Latent Space Construction for Analyzing Large Genomic Data Sets

Date of Award

Fall 10-1-2021

Document Type

Dissertation

Degree Name

Doctor of Philosophy (PhD)

Department

Public Health

First Advisor

Kane, Michael

Abstract

This dissertation presents a new framework for extracting signal from high-dimensional data using a latent-space construction with applications in genomic data sets. This construction follows the standard approach of considering the rank of a matrix containing useful information (signal) with the addition of noise. While the rank estimation usually depends on ill-posed methods that may result in an overabundance of noise or an under-abundance of signal, our approach provides accurate and robust estimates of the detectable signal, including distributional bounds for the magnitude of signal required for it to be detectable in the presence of noise.
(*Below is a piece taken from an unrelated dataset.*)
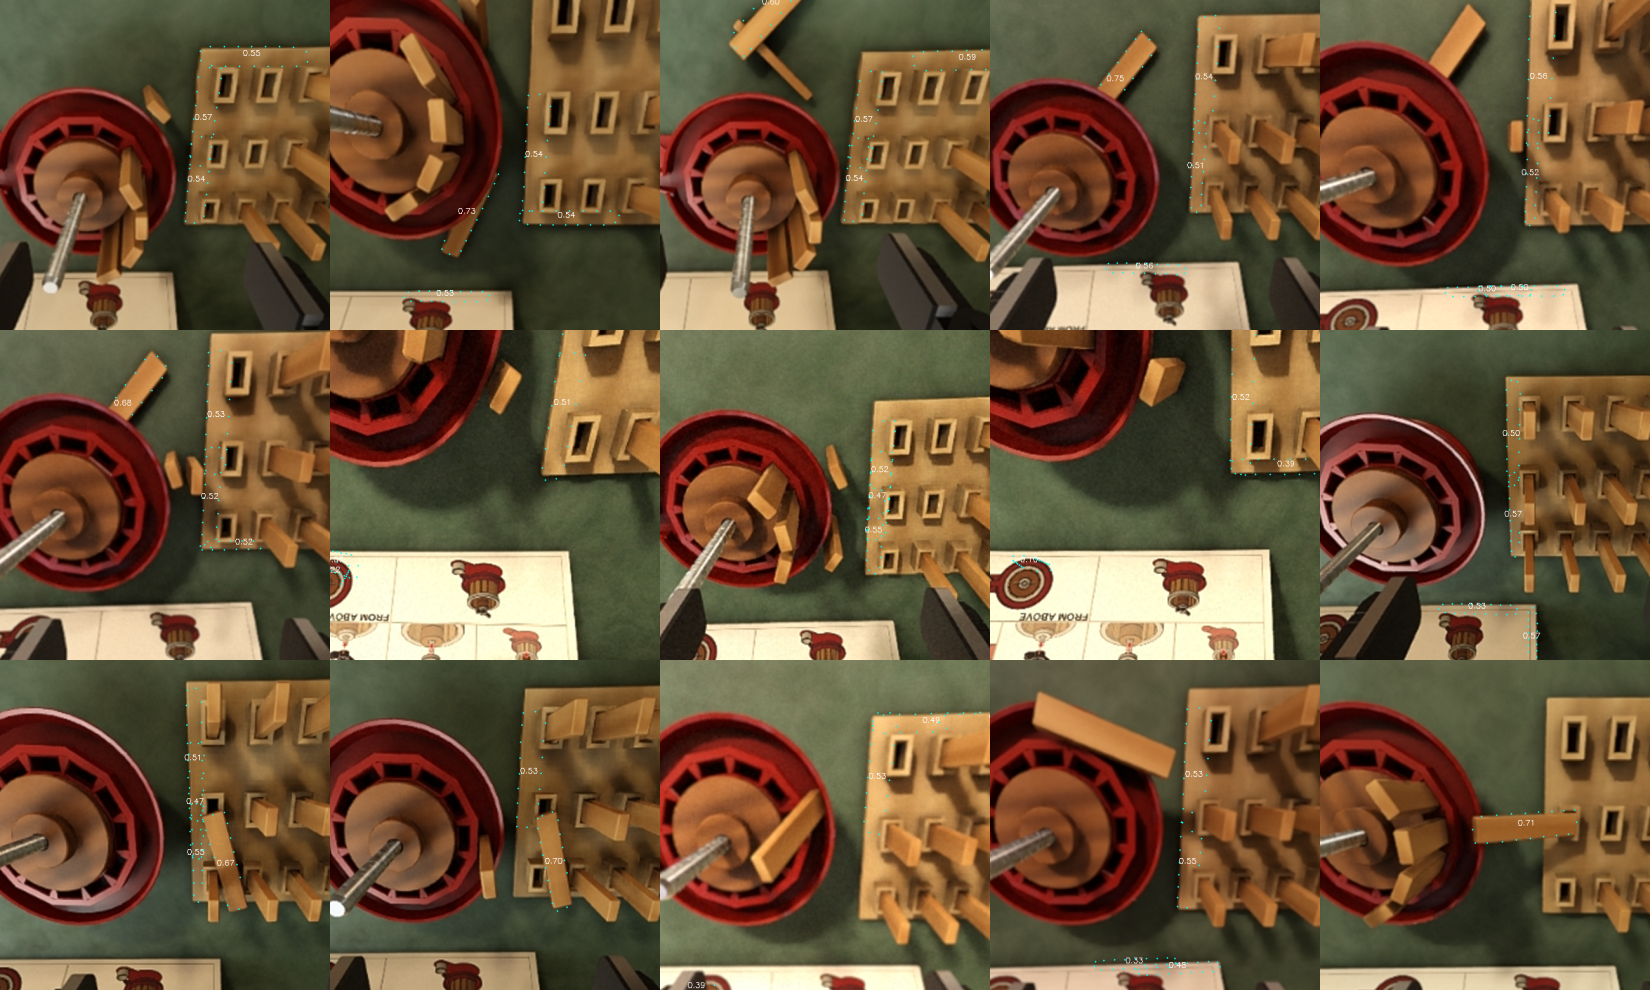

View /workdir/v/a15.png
Along with the proposed framework, we explore its extension in methodologies and applications on genomic data sets. The proposed framework is used to identify a shared low-dimensional signal subspace when integrating multiple data sets and removing batch effects. This dimension-estimation procedure is the basis for a second innovation, a model performing unsupervised clustering and subspace identification simultaneously. In conjunction with this model, we propose a sample-wise prototype score measuring the “representativeness” or “prototypicalness” of samples to their belonged clusters. When applied to genomic data set, the proposed framework improves current procedures in quality control, dimension reduction, and cell type identification.